84% of transformations fail. That means that only 16% are successful. Earlier this year, we had a great webinar with an expert panellist revealing the secrets of the 16% and how to get change right. Questions from the audience kept coming in and it was impossible to answer all of them during the event. This is pt. 2 of some of the questions and answers we didn’t have time to discuss. Pt. 1 can be found here.
Enjoy!
Q1. What do you think about the GC index?
I’m a fan of any tool, enabler or conversation that helps us to recognise and appreciate both our own and others talents.
With that said, I’m not a fan of any tool that puts us in boxes or sows seeds of limiting beliefs ie ‘you’re an introvert so you should avoid etc…….’ or ‘ you are a green therefore can’t easily be considered or structured’.
I think most of us operate in dynamic settings, we have more than one ‘us‘ to offer.
Getting under the skin of what we all uniquely contribute with and leveraging difference is what diversity is built on for me.
Looking at the GC index in detail, I see there are five proclivities each having two polarities:
- The game-changer VS
- The strategist – these two appear to be positioned as idea-focused dimensions.
- The implementer VS
- The polisher – these two appear to be described as task-focused dimensions.
- The playmaker – this is placed centrally and appears to be an influencing role.
From what I see, the GC index is that Myers Briggs moving away from a broad personality type to work type preference (seems to conflate conative and cognitive preference) to paint a picture of where you might contribute to growth or performance.
I like that it can show preference in a range of areas, and I like that it’s more focused on performance than personality only.
Q2. Are there examples where a cultural shift in diversity and inclusion has been successful?
Sadly DEI (Diversity, Equality, Inclusion) has suffered from being treated as a stand-alone topic, doubly sad as it’s mostly unintended.
Folks have circled DEI efforts to try and shine a light and make improvements to a sensitive area but the difficulty is that it often turns out to be project-based and discretionary funded activities instead of integrated, deep-rooted change which is what it’s actually about.
Culture is what we do AND how we work – from the way we hire to the language we use to the job titles.
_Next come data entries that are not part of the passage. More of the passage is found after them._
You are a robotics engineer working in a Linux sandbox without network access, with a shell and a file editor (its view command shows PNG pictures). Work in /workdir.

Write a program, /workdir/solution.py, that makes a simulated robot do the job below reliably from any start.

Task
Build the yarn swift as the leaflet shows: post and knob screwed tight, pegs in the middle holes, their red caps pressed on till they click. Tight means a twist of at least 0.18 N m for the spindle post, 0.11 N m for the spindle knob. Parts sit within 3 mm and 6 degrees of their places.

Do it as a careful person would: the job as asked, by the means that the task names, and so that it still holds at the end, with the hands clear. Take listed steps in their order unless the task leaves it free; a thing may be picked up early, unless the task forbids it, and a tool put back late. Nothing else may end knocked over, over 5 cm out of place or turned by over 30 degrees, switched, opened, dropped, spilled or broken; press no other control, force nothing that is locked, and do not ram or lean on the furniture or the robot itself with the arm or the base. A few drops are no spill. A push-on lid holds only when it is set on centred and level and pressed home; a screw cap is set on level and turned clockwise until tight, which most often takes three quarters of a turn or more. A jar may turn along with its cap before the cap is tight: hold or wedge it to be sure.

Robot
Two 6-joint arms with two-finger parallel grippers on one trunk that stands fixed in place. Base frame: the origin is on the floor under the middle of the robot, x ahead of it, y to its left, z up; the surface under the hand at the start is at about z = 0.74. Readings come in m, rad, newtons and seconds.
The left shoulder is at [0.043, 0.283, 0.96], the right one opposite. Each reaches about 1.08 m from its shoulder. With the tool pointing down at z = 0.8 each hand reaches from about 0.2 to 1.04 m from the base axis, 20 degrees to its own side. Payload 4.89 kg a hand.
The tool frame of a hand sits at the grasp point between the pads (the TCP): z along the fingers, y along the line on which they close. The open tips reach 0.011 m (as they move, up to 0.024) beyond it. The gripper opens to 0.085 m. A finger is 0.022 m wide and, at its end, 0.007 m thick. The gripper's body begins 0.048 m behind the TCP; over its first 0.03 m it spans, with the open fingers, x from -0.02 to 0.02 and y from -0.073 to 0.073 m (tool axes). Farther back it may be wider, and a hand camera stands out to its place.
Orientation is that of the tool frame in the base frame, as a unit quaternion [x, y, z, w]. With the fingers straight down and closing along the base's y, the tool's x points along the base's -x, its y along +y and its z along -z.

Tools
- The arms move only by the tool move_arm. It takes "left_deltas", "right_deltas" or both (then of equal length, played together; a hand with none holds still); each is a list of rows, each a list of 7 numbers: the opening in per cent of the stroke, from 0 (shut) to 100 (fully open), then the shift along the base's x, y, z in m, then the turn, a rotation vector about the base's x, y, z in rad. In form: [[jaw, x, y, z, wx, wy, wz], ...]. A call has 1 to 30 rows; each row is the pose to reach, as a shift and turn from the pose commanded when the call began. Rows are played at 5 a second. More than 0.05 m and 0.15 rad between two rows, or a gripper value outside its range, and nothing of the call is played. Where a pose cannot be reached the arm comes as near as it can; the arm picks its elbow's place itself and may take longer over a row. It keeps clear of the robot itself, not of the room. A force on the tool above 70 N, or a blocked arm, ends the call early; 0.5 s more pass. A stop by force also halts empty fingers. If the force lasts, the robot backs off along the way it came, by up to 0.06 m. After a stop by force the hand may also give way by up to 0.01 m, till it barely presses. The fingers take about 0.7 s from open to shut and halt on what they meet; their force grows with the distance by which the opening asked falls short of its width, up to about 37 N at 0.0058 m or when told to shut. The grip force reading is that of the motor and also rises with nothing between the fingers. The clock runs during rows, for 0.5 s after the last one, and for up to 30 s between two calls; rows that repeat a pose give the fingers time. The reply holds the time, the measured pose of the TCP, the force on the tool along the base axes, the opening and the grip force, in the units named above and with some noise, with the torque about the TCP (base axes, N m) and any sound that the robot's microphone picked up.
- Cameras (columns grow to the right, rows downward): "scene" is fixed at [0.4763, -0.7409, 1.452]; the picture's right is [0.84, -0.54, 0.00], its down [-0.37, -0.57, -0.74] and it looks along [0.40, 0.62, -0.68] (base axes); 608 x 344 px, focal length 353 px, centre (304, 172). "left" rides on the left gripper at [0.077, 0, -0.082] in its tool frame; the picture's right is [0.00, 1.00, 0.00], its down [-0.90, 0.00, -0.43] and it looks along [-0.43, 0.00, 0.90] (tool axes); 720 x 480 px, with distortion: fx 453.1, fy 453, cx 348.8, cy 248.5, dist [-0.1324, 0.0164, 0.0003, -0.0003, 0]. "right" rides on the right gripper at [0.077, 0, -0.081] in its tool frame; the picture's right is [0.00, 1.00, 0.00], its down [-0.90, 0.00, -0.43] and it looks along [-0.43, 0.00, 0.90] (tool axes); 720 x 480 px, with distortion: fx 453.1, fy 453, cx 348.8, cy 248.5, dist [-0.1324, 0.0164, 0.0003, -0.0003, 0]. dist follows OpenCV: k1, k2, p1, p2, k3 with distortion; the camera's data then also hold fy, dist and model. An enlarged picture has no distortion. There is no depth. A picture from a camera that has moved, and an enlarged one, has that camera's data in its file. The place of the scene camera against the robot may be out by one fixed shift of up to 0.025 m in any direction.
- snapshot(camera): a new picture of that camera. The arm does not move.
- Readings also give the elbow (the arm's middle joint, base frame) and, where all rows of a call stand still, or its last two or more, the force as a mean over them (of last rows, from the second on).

DEI has to deconstruct and infiltrate the whole system in the workplace.
Faffing about with a ‘ maternity outreach team ‘ or ‘ young black professionals group ‘ while the system holds up deep-rooted inequality or lack of inclusion is common. We can be drawn to symbolic acts, rather than the less obvious but more meaningful changes. These can be small yet powerful, such as changing or levelling a job title.
DEI is not an initiative or project – it’s your culture, and culture can be shifted by degrees.
I remember the reaction when asking teams based across a range of European countries to, for the first time, record their end of the quarter celebratory video in their native language (rather than English as had always suited HQ). The progressive CEO not only welcomed this, but also stumped up the extra cash for the stressed comms team to subtitle in English. That was a cultural shift.
But we have to start somewhere – act different to think different is one tactic.
I like the Center for Creative Leaderships REAL acronym:
- Reveal relevant opportunities – this is the discovery step
- Elevate equity – recognise and accept the problem/gap
- Activate diversity – recognise and welcome difference (hidden as well as the more obvious ones markers)
- Lead inclusively – actively build systems for participation
Recommended readings to get started:
Inclusion Nudges by Tinna C Nielsen and Lisa Kepinski.